|Title||Dominantly inherited mitochondrial myopathy with multiple deletions of mitochondrial DNA: clinical, morphologic, and biochemical studies.|
|Publication Type||Journal Article|
|Year of Publication||1991|
|Authors||Servidei, S, Zeviani, M, Manfredi, G, Ricci, E, Silvestri, G, Bertini, E, Gellera, C, Di Mauro, S, Di Donato, S, Tonali, P|
|Date Published||1991 Jul|
|Keywords||Adult, Chromosome Deletion, DNA, Mitochondrial, Female, Genes, Dominant, Humans, Male, Middle Aged, Mitochondria, Muscle, Muscles, Muscular Diseases, Pedigree, Polymerase Chain Reaction|
We studied a large family with a dominantly inherited mitochondrial myopathy characterized by progressive external ophthalmoplegia, dysphagia, cataract, lactic acidosis, exercise intolerance, and early death.

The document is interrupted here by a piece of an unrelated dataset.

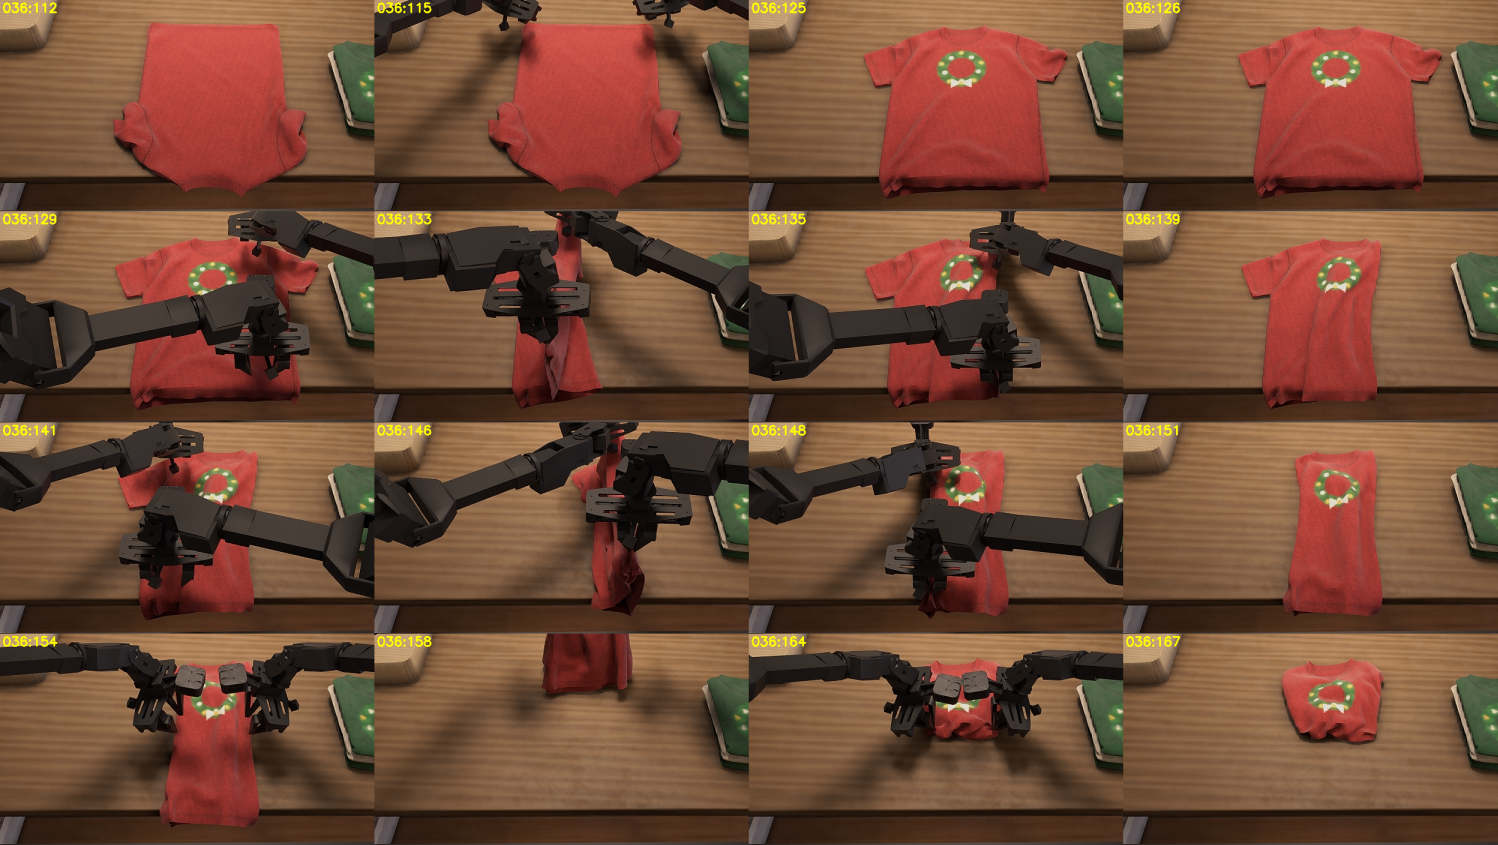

Morphologic studies of muscle biopsies suggested mitochondrial heteroplasmy and revealed ragged-red fibers and decreased histochemical reactions for cytochrome c oxidase and succinate dehydrogenase. Biochemistry showed a partial defect of cytochrome c oxidase and a mild generalized reduction of other mitochondrial enzymes requiring mitochondrial DNA-encoded subunits. Southern blot analysis and PCR amplification showed mitochondrial DNA deletions in muscle of all affected members, but not in lymphocytes or fibroblasts, suggesting a tissue-specific distribution. Deletions were multiple and seemed to increase with time and to correlate with the severity of the disease.